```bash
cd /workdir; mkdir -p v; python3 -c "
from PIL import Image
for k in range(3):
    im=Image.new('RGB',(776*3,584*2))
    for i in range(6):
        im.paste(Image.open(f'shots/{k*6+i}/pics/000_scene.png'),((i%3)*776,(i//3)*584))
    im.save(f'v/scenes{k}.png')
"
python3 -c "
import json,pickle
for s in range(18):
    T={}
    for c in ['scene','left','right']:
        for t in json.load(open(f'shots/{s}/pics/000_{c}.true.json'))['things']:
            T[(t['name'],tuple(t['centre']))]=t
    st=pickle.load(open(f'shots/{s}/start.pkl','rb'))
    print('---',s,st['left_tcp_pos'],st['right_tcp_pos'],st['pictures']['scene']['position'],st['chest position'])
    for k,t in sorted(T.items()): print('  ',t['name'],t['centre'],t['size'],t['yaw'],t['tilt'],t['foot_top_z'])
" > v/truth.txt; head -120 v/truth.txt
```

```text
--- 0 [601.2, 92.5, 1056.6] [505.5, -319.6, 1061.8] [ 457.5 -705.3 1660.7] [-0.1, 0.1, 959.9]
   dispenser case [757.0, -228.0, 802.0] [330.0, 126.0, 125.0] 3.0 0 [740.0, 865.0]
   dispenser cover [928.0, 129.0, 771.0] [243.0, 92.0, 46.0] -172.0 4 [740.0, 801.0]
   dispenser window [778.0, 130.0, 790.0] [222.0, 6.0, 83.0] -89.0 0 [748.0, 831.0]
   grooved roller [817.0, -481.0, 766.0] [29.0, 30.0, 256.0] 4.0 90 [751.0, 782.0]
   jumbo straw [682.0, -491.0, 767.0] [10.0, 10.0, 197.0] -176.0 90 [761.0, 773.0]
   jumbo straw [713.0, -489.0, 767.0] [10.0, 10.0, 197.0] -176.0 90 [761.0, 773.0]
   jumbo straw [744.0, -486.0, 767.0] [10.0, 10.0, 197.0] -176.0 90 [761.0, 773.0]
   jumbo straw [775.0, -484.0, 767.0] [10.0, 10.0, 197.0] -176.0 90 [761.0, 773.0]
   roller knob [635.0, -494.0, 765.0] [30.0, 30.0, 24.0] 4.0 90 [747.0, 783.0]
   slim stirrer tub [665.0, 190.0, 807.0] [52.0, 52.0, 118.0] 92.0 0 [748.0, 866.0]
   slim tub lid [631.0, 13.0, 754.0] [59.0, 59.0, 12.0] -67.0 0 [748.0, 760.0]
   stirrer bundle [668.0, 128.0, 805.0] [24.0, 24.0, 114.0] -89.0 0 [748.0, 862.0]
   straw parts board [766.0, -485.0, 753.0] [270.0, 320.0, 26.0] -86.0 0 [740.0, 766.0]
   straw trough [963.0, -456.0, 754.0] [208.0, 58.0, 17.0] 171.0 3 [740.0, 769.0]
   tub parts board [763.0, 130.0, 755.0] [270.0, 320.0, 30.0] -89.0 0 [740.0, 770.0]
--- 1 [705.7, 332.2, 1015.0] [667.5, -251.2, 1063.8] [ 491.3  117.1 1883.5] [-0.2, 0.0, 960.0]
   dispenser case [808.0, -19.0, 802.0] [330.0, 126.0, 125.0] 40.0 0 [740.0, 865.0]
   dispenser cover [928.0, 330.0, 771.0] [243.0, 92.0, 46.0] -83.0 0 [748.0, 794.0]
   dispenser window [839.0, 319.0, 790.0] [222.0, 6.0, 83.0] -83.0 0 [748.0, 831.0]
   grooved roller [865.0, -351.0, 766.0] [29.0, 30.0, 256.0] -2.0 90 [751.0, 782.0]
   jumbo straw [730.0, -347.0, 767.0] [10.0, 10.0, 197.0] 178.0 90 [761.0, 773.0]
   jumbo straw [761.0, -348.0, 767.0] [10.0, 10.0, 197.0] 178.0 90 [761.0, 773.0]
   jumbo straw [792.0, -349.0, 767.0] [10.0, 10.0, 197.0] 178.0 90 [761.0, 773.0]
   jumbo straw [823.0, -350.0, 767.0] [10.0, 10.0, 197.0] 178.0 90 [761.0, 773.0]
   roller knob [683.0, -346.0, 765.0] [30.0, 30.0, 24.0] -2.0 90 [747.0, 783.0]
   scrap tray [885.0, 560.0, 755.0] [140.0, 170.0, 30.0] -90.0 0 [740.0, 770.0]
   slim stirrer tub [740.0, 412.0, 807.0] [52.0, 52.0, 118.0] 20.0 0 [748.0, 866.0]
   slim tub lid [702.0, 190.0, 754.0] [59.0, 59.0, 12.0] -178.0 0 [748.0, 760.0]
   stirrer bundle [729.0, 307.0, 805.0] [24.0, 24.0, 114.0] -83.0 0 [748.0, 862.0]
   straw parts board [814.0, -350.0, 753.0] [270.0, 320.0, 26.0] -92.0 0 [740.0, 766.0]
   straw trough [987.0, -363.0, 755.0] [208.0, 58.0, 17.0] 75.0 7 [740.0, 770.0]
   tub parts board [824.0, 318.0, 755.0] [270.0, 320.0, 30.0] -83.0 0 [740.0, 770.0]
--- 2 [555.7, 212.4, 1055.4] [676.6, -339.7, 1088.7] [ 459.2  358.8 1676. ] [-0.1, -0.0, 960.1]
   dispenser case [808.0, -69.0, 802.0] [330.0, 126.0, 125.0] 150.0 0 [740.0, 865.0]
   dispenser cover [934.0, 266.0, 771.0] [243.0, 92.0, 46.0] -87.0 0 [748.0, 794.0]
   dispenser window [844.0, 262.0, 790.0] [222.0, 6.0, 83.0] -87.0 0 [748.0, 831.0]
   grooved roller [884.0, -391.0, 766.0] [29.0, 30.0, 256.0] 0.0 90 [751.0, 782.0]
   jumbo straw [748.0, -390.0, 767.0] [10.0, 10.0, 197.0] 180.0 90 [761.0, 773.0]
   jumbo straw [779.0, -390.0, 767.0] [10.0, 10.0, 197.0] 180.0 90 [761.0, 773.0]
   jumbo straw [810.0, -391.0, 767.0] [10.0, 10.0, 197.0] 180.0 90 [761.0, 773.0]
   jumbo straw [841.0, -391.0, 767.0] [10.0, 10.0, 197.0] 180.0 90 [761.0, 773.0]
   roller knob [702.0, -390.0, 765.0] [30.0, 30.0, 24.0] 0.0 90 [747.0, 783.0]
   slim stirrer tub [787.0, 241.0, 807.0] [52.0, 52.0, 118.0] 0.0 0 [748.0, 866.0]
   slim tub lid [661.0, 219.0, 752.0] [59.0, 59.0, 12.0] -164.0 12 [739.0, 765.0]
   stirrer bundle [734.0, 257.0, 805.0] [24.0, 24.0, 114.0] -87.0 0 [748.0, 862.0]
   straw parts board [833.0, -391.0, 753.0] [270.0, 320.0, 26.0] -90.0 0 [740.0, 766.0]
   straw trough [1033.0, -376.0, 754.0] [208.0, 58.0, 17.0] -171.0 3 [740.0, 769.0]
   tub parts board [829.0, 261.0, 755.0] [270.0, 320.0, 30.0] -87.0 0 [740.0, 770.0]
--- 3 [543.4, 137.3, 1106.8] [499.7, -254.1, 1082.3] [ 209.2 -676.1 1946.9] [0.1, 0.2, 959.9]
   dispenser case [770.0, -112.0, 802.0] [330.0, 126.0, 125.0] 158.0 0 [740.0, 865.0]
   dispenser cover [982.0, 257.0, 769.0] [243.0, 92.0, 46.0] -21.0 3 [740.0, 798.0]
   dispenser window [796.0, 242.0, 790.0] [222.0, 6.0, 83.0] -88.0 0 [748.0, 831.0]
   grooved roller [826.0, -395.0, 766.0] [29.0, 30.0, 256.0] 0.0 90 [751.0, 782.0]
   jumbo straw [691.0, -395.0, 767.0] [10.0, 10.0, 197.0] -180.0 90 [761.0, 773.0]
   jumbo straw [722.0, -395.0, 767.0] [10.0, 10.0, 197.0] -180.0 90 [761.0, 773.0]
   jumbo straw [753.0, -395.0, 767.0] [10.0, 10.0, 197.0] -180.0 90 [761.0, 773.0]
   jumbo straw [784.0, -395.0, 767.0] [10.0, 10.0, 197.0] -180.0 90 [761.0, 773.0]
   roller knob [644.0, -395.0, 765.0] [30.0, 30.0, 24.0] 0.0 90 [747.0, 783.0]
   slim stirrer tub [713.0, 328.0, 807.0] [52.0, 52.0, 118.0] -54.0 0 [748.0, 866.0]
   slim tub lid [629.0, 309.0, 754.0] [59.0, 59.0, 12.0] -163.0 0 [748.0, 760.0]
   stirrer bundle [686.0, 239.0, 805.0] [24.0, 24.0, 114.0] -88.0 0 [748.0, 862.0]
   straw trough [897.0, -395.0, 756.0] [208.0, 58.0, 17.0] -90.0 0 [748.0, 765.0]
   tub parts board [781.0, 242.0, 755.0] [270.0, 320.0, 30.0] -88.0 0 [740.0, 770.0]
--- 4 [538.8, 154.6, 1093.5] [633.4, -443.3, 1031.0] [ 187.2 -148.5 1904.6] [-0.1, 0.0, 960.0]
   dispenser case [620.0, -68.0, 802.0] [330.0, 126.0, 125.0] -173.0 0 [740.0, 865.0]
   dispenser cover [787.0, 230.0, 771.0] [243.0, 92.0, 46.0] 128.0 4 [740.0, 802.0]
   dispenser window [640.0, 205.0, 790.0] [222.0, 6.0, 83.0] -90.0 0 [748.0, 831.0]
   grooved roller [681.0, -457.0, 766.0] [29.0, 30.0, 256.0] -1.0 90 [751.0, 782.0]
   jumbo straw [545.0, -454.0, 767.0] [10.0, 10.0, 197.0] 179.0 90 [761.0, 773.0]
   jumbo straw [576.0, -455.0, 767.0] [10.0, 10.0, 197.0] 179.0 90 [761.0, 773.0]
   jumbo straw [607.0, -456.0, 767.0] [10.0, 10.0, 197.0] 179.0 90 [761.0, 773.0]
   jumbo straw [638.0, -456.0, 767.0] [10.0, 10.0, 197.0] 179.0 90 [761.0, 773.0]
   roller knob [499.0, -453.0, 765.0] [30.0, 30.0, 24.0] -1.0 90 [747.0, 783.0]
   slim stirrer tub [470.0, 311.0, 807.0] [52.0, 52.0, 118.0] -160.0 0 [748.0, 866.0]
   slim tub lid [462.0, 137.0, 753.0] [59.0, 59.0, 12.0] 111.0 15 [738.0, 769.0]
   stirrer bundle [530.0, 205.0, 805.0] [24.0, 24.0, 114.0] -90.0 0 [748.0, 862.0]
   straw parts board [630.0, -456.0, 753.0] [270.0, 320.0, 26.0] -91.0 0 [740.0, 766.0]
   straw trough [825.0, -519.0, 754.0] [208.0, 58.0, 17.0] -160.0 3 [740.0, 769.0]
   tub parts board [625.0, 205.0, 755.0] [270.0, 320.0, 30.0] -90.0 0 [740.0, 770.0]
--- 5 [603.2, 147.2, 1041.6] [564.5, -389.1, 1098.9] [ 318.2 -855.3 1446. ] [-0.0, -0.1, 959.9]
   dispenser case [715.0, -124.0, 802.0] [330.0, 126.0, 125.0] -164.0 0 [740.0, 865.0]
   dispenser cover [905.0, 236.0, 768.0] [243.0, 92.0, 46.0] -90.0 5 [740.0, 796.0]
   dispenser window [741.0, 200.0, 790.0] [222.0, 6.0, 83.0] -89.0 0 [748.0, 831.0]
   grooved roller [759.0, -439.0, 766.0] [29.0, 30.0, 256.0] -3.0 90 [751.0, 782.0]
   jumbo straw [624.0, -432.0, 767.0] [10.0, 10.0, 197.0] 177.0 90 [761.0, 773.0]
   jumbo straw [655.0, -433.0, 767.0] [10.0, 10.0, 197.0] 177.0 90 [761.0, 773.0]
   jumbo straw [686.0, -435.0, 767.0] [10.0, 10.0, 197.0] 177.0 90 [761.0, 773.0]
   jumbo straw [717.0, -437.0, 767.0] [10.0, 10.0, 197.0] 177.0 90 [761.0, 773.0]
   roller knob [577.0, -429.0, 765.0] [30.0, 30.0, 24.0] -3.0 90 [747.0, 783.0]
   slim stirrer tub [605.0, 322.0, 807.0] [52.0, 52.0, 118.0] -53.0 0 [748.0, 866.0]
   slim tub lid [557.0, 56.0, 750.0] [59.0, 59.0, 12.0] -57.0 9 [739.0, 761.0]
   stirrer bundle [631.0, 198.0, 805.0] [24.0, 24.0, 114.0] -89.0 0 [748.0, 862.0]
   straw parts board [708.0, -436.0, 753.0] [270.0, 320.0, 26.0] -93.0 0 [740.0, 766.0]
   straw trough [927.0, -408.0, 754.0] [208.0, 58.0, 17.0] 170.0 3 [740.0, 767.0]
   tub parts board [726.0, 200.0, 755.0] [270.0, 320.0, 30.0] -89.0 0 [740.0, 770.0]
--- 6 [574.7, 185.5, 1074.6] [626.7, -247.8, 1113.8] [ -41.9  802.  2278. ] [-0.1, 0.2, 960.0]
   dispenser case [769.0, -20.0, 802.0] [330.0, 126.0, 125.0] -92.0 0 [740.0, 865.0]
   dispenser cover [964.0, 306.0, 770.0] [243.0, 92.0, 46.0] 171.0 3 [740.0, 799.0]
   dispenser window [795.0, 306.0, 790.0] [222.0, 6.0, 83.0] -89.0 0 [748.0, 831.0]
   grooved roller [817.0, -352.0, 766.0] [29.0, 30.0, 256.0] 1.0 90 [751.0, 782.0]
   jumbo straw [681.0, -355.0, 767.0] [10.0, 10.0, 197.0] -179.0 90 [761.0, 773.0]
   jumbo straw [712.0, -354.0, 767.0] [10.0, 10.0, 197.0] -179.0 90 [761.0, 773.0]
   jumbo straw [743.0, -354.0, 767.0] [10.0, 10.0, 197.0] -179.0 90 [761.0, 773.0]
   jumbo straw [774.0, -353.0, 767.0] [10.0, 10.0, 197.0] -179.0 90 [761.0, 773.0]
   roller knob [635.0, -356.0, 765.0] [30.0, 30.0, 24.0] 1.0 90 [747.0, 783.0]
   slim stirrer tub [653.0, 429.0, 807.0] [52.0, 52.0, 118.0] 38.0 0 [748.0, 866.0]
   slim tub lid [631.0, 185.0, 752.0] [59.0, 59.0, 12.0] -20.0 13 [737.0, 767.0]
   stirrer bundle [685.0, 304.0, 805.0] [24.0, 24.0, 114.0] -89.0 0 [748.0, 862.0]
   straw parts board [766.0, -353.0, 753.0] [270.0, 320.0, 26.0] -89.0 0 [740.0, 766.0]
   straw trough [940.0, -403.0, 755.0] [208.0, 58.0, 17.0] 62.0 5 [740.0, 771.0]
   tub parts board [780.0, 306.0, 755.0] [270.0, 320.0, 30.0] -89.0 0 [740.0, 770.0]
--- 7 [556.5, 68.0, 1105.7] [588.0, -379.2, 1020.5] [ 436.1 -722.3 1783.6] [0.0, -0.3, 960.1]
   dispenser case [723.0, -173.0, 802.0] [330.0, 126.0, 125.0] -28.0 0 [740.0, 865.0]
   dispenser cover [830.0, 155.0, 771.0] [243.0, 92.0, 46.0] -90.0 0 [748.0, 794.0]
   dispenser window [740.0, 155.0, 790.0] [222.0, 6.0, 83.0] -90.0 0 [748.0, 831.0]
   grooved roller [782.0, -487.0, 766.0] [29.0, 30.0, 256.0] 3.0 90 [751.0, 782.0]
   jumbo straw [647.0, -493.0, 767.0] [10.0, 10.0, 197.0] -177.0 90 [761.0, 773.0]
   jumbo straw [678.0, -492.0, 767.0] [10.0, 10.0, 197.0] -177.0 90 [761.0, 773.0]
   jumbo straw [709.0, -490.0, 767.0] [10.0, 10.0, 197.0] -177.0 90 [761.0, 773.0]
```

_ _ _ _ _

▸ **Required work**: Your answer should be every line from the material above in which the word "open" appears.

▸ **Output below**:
        im.paste(Image.open(f'shots/{k*6+i}/pics/000_scene.png'),((i%3)*776,(i//3)*584))
        for t in json.load(open(f'shots/{s}/pics/000_{c}.true.json'))['things']:
    st=pickle.load(open(f'shots/{s}/start.pkl','rb'))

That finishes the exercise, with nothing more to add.